Imaginaires

L’ordonnance du spécialiste (y a pas que le Covid)

C’est l’histoire d’une dame qui consulte un spécialiste pour un problème de santé (somatique) à ne pas négliger mais somme toute assez banal. Elle a déjà fait tous les examens nécessaires, d’après lesquels il n’y a pas péril en la demeure, et la visite de l’organe dont le spécialiste est spécialiste confirme que la dame, à vues humaines, ne risque pas de voler prochainement au personnel soignant du temps et de l’énergie dont d’autres ont besoin, surtout en ce moment, si vous voyez ce que je veux dire. Pourtant, le monde est mal fait, le spécialiste n’est pas content.

Le spécialiste n’est pas content parce qu’il a vu dans le dossier que la consœur et le confrère qui ont déjà visité la dame lui ont bien prescrit deux médicaments, mais pas le curcuma*. En tant que spécialiste de l’organe dont il est spécialiste, le spécialiste ne jure que par le curcuma. A moins que…non, on ne va pas le soupçonner d’un tel cynisme…à moins qu’il ne soit dépité que le bon état de la patiente ne lui laisse, pour marquer quand même son territoire, que la ressource de lui prescrire une dose (minimale) de curcuma ? Tellement minimale (juste en prévention, précise-t-il) qu’on se demande si, à la place, il n’aurait pas pu aussi bien lui prescrire, mettons, de l’ail des ours.
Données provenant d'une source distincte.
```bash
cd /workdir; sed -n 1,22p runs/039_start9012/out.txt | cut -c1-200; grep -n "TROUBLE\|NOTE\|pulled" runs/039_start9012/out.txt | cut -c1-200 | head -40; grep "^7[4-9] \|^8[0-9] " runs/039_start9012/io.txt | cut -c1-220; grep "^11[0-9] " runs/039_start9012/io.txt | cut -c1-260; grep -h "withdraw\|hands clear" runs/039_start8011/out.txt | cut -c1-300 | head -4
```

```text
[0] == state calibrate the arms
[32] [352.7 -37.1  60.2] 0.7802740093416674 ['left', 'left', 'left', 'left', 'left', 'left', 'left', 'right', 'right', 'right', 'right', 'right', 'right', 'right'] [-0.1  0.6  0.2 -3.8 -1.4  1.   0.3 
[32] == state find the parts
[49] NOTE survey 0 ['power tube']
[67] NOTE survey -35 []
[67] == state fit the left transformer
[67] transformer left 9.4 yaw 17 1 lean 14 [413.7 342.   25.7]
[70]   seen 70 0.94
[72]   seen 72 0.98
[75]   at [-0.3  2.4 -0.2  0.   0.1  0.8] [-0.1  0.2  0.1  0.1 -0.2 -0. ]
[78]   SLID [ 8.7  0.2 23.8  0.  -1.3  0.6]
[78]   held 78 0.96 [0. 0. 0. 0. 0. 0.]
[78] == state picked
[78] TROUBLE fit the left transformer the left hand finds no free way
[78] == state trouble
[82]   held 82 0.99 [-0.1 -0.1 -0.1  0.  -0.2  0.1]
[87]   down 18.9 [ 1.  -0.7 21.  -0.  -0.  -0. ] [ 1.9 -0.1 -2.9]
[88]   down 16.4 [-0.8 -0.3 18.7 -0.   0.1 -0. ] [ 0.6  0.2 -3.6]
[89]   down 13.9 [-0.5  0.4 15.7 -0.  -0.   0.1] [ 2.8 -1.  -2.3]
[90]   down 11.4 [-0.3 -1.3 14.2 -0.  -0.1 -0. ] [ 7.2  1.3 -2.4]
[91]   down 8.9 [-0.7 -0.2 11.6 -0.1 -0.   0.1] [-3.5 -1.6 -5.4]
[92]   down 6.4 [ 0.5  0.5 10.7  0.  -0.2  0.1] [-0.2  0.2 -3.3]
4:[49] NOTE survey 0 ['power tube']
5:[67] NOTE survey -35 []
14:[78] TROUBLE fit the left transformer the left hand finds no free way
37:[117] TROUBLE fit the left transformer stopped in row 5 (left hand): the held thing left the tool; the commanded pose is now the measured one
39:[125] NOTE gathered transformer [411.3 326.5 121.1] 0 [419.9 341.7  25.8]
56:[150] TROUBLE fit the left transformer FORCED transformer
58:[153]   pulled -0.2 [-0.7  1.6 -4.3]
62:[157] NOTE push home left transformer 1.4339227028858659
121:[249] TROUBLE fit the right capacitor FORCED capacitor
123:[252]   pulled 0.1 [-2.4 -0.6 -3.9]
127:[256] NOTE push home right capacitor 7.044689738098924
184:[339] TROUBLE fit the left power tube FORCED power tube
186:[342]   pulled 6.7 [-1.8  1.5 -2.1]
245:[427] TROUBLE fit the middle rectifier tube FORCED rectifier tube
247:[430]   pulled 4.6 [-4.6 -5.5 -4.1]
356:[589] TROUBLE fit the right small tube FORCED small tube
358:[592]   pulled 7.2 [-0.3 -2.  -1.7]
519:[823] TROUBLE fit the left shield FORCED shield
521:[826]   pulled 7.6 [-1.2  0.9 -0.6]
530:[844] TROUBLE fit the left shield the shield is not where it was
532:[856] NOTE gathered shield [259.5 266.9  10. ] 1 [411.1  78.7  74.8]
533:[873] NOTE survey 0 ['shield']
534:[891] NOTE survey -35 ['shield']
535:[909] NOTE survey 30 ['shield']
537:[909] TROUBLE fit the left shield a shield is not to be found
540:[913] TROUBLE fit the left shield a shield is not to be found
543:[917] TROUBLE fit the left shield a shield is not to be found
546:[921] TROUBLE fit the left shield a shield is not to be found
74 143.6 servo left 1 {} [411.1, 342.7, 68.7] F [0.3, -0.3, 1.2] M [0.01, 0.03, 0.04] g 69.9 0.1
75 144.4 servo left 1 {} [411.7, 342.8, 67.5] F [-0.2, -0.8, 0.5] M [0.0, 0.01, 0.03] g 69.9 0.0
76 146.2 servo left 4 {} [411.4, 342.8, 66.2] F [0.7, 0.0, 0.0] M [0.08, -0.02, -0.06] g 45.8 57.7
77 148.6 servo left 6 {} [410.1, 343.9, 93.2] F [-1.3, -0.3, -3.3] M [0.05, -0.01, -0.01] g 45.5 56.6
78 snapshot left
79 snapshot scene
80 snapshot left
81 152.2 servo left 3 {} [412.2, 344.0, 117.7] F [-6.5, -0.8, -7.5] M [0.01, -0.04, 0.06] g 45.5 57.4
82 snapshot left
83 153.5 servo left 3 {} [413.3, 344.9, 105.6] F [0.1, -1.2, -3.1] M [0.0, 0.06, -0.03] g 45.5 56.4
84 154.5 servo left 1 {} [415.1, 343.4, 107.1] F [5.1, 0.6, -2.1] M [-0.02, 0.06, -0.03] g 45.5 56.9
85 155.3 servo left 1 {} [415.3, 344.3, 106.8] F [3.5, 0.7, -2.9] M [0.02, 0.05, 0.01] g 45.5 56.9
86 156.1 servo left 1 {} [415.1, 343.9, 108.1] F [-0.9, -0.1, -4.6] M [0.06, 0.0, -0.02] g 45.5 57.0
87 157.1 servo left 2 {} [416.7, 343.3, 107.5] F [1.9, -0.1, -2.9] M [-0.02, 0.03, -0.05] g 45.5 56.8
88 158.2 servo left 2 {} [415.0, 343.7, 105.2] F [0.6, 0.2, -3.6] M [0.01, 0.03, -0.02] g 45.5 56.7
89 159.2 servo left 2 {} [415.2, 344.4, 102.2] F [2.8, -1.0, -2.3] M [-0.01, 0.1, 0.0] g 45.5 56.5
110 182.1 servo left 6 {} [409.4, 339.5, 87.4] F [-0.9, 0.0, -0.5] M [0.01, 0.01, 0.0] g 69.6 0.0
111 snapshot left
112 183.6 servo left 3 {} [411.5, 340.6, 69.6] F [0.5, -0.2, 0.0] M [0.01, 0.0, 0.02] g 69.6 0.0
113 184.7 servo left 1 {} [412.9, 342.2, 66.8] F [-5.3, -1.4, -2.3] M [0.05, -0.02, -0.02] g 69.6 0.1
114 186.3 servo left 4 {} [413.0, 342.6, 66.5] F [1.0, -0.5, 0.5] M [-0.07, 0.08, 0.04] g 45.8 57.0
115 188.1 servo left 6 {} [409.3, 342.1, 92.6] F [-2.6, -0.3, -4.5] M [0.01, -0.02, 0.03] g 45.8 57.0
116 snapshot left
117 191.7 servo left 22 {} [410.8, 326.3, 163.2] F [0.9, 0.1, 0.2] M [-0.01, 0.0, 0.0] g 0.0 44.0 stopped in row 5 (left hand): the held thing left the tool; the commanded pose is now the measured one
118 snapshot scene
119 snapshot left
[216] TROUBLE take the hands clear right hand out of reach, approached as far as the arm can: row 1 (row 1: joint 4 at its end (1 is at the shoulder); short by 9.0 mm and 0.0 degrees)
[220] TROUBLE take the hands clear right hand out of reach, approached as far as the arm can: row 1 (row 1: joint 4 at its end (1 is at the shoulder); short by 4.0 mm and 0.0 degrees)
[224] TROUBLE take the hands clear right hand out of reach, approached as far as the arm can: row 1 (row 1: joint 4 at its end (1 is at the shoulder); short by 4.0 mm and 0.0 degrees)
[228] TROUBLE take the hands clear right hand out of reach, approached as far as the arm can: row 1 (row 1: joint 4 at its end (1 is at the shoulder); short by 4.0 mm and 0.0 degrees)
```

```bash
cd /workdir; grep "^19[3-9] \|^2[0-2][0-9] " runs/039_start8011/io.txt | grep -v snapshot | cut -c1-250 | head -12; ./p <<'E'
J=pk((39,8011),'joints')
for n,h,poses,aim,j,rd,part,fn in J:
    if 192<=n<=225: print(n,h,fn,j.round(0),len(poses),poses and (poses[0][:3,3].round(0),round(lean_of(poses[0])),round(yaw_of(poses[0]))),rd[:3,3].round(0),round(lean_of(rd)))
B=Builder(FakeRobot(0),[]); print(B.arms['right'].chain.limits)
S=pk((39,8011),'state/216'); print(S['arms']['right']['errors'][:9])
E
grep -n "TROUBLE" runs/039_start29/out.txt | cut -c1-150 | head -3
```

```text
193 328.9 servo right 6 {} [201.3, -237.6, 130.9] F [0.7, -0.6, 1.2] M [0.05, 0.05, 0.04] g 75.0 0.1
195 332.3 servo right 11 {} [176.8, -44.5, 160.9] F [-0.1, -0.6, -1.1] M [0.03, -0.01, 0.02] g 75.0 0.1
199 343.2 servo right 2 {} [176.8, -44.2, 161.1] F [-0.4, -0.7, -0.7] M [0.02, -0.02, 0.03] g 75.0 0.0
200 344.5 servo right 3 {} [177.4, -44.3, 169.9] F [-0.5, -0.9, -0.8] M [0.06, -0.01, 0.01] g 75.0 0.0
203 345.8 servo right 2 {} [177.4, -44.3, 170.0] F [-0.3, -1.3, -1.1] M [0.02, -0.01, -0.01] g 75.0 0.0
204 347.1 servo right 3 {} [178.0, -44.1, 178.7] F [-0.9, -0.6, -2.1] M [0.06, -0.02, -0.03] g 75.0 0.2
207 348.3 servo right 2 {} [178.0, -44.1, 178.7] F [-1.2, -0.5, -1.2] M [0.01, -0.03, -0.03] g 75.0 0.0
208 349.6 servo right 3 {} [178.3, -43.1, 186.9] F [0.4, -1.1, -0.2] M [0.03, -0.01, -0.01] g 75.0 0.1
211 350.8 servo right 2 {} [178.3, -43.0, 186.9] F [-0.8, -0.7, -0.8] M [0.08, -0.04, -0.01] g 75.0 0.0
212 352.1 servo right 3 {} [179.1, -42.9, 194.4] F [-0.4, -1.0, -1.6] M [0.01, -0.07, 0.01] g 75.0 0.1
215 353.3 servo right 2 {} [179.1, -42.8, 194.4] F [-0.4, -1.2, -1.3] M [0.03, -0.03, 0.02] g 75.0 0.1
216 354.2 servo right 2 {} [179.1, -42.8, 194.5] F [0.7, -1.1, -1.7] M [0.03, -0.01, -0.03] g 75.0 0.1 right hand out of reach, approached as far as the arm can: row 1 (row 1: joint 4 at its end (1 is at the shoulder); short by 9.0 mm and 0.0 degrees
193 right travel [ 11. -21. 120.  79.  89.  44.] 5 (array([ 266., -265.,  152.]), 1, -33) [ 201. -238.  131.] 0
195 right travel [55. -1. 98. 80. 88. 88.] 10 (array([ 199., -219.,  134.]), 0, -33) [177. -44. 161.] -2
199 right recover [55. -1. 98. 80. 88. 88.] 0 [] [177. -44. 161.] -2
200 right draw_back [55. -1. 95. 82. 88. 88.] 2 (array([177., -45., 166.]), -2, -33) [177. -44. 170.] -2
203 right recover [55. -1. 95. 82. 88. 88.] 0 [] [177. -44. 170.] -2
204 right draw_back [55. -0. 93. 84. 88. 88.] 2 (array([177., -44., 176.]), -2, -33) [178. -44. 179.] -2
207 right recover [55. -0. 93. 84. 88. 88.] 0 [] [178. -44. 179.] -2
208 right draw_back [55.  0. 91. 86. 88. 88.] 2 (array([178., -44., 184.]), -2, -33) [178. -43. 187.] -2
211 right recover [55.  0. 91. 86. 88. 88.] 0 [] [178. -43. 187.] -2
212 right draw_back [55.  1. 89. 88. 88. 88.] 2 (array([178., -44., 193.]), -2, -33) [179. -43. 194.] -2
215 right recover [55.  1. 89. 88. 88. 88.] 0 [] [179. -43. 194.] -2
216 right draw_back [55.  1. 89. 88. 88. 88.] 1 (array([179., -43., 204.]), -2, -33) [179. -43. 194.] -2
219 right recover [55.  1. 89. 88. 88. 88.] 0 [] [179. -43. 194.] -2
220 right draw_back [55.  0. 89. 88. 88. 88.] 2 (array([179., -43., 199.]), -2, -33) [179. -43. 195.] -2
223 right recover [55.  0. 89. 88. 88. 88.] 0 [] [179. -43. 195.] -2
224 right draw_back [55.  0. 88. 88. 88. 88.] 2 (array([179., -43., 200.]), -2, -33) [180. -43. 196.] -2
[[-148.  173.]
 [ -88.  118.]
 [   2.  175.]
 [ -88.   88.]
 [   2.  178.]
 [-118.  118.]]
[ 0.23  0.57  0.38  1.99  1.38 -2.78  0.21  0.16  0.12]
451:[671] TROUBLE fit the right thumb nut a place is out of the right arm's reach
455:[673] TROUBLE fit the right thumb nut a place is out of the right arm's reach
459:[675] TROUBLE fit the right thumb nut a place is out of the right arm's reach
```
Il griffonne son ordonnance et la tend à la patiente, en déclarant impérieusement : «Je vous mets sous curcuma !» La patiente, ça la ferait rire, tellement c’est une caricature, sauf qu’elle a repéré l’entrechat sémantique produit par l’inconscient de ce somaticien. Ce n’est pas mets sous qu’il a pensé, mais bien soumets. Je vous soumets à mon pouvoir de petit chef médical, au moyen d’une ordonnance de curcuma. Et ça, la patiente, elle n’a pas trouvé drôle du tout – si bien que l’ordonnance a fini au vieux papier.

Comme toutes les histoires, celle-ci a une moralité. Si les médecins du corps veulent être suivis par leurs malades, certains et certaines d’entre eux devraient être plus attentifs au genre de choses dont s’occupent les médecins de l’esprit.